15 April 2007

Pantai Wisata Dalegan Gresik


Sabtu, 14 April 1007.

Saya pesiar ke Pantai Dalegan di Kabupaten Gresik. Meskipun jaraknya hanya sekitar 50 kilometer dari Surabaya, saya sebelumnya tak pernah ke sana. Apalagi, pantai di Kecamatan Panceng, dekat Tanjungkodok dan Ujungpangkah, ini kurang terkenal. Alih-alih orang luar, warga Kabupaten Gresik sendiri pun tak banyak yang tahu.


"Di mana ya? Aku kok gak pernah dengar Dalegan," ujar seorang pria 60-an tahun di depan kantor Pariwisata Gresik. Saya mampir ke kantor itu untuk cari informasi. Ternyata, Dalegan tidak tercantum di peta wisata Gresik. Yang ada cuma objek wisata ziarah macam Makam Sunan Giri hingga Pulau Bawean. "Maaf, saya tidak tahu," ujar seorang tukang becak.
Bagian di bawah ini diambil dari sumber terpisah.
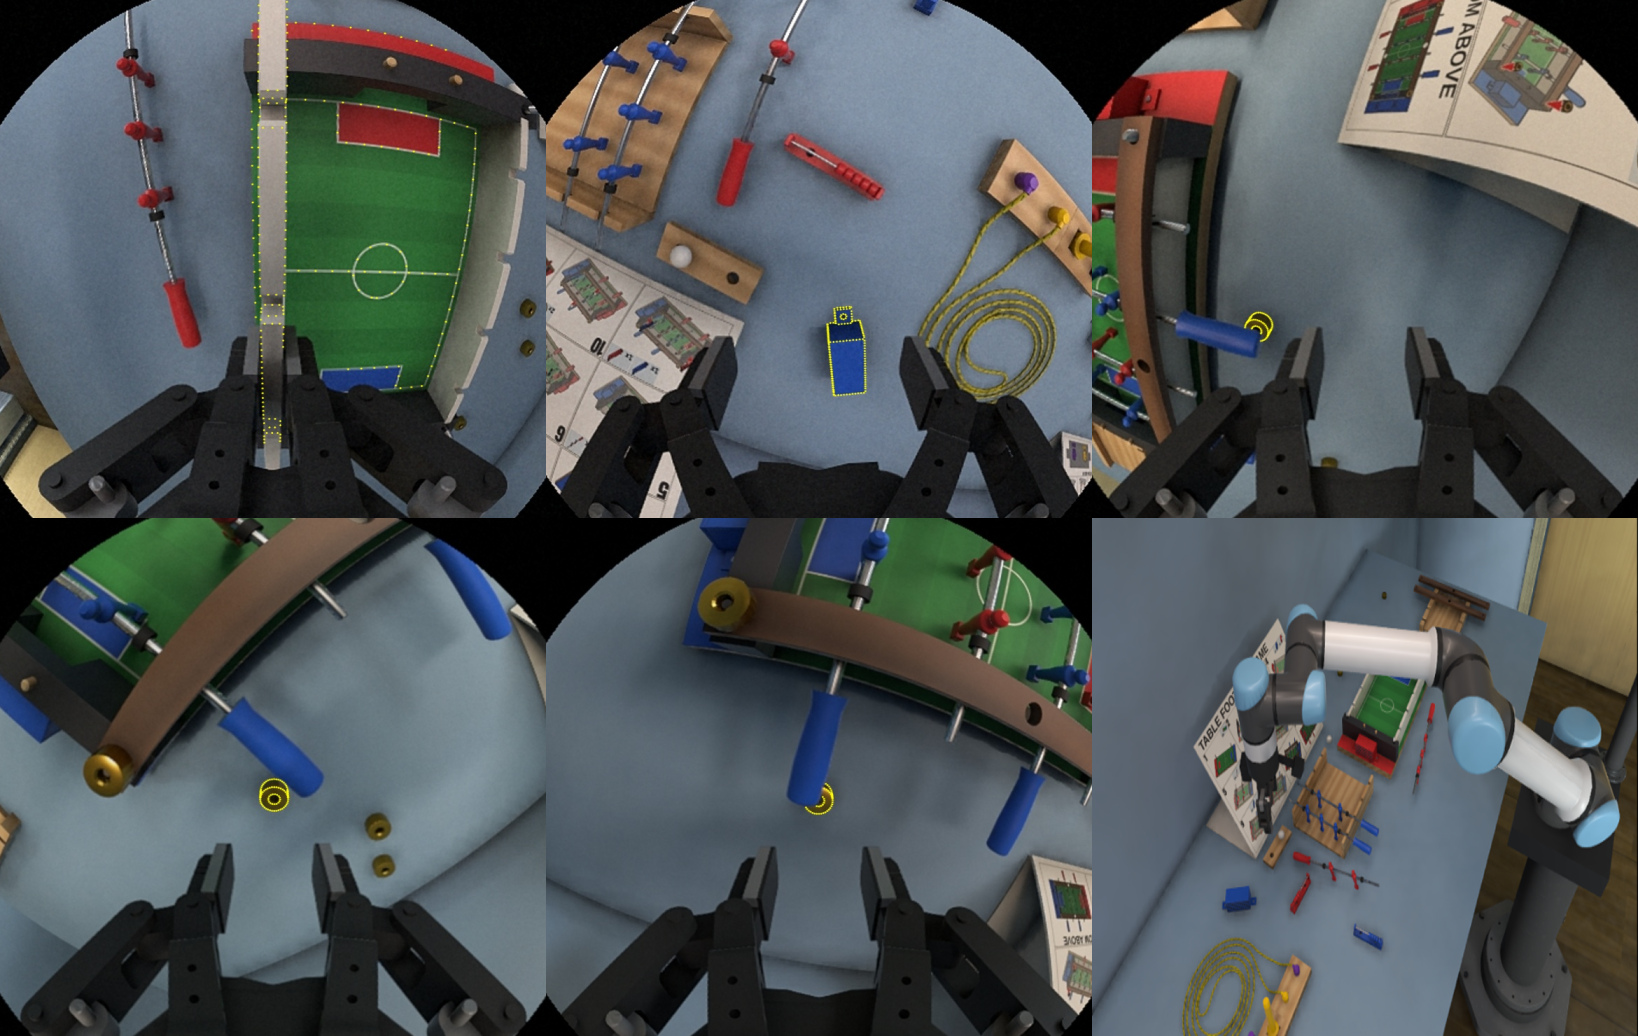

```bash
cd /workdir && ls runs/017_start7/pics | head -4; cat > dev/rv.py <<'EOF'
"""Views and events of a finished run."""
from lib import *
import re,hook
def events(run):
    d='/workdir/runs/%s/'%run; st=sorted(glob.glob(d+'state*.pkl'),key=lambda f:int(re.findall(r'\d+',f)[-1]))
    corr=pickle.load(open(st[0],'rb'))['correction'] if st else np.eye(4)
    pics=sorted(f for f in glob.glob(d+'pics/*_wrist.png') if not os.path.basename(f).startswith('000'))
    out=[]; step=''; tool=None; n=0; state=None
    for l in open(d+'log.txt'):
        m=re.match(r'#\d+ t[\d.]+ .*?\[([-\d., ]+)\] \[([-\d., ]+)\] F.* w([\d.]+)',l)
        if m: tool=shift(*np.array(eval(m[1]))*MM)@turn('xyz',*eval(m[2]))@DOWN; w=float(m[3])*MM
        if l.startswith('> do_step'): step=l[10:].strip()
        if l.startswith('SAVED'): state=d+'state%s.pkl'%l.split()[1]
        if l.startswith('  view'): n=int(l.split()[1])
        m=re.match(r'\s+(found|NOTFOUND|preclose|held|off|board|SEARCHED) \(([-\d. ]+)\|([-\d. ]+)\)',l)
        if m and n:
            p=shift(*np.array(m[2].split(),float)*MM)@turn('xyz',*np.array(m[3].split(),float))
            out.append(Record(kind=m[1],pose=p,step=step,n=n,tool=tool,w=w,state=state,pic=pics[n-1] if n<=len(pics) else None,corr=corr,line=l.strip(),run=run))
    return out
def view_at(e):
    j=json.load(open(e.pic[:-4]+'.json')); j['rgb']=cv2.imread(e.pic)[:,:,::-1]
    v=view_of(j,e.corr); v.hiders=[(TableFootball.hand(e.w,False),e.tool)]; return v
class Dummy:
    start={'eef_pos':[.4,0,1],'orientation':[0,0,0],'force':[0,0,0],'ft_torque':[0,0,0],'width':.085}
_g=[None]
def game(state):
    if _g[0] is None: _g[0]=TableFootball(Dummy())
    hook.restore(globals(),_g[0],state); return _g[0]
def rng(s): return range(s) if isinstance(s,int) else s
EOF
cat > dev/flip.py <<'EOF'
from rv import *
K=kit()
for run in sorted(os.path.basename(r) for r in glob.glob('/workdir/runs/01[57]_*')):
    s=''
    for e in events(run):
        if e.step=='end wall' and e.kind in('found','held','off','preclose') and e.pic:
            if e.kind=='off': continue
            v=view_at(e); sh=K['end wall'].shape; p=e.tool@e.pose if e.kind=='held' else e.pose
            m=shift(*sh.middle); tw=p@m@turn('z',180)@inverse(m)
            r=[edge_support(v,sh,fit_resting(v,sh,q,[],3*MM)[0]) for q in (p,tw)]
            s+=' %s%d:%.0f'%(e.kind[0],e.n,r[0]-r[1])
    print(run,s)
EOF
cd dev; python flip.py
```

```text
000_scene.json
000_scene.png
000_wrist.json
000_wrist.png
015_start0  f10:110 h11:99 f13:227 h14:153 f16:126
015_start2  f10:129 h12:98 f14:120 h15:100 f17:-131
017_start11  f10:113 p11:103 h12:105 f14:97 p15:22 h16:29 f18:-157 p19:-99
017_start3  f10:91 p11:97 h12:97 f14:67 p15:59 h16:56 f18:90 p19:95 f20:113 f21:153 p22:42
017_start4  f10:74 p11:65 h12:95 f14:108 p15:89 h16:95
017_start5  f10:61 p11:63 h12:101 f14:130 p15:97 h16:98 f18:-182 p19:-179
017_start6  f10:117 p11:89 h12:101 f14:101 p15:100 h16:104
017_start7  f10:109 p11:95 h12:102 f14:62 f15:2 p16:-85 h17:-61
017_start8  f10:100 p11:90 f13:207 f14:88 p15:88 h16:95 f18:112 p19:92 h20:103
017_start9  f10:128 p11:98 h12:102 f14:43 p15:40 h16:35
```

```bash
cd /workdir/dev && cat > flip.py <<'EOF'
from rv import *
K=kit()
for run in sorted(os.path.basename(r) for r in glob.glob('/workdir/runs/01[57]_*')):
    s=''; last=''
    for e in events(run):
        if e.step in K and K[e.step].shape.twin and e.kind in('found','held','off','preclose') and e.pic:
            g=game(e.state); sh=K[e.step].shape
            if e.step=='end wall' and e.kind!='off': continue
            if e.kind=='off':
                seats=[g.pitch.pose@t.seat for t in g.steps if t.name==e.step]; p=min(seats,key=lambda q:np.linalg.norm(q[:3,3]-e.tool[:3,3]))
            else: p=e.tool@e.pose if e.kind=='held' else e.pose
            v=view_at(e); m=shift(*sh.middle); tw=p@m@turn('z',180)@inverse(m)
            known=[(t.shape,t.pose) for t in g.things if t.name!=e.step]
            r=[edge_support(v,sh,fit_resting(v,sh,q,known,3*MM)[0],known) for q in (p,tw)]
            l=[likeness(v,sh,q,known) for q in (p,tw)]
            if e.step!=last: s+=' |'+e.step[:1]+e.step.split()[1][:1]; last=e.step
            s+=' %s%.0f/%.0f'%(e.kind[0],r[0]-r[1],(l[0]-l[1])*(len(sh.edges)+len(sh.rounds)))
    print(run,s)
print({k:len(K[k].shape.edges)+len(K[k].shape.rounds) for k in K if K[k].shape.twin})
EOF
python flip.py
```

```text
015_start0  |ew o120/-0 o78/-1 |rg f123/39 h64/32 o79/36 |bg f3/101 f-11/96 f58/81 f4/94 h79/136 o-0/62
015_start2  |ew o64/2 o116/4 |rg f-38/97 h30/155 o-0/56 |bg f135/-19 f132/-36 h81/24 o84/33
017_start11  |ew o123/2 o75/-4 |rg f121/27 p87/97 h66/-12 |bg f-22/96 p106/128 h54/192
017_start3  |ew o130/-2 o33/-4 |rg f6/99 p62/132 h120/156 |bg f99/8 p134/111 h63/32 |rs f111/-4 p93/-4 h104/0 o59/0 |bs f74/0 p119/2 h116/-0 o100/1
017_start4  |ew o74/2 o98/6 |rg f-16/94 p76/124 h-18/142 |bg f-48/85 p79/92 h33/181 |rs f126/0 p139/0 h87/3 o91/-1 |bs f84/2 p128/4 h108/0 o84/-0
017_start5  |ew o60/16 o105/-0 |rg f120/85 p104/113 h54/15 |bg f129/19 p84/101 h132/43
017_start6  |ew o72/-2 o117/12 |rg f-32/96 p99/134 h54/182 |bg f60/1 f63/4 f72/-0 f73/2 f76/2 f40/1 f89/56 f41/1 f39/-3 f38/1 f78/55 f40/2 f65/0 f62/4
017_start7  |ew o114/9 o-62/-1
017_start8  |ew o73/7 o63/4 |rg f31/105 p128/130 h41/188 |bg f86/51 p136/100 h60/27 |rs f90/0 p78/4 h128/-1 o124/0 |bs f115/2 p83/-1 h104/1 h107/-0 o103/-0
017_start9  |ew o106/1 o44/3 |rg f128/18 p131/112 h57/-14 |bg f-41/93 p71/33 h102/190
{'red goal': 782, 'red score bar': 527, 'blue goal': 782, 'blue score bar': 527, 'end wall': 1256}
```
Saya pun mengontak Adi Sucipto, teman saya yang wartawan KOMPAS di Gresik. Adi menjelaskan bahwa lokasi Pantai Dalegan [Panceng] sekitar 40 kilometer dari Gresik. "Ikuti saja jalur pantura, kawasan Manyar, Bungah... hingga Ujungpangkah. Dijamin Anda sampai," papar Adi Sucipto yang asli Banyuwangi.

Begitulah. Sering kali orang luar lebih mengenal daerah kita, sementara orang awak justru tak tahu apa-apa.



Melintasi jalan raya di pantai utara memang asyik. Tambak begitu banyak. Alam pedesaan yang asri. Tapi, hati-hati, banyak truk gandeng yang sopirnya ugal-ugalan. Jalan yang tak seberapa lebar, sebagian di antaranya berlubang, memaksa kita untuk ekstrawaspada. Wajah-wajah ramah, santai, terlihat di sepanjang jalan. Orang kampung memang jarang stres kayak orang kota.

"Welcome, wisata pantai Dalegan," begitu tulisan di plang. Karcis masuk dewasa Rp 1.500, anak-anak Rp 1.000. Hari itu pantai berpasir putih itu cukup ramai. Umumnya anak-anak muda SD hingga SMA. Ada juga beberapa pasangan suami-istri bersama anak-anaknya.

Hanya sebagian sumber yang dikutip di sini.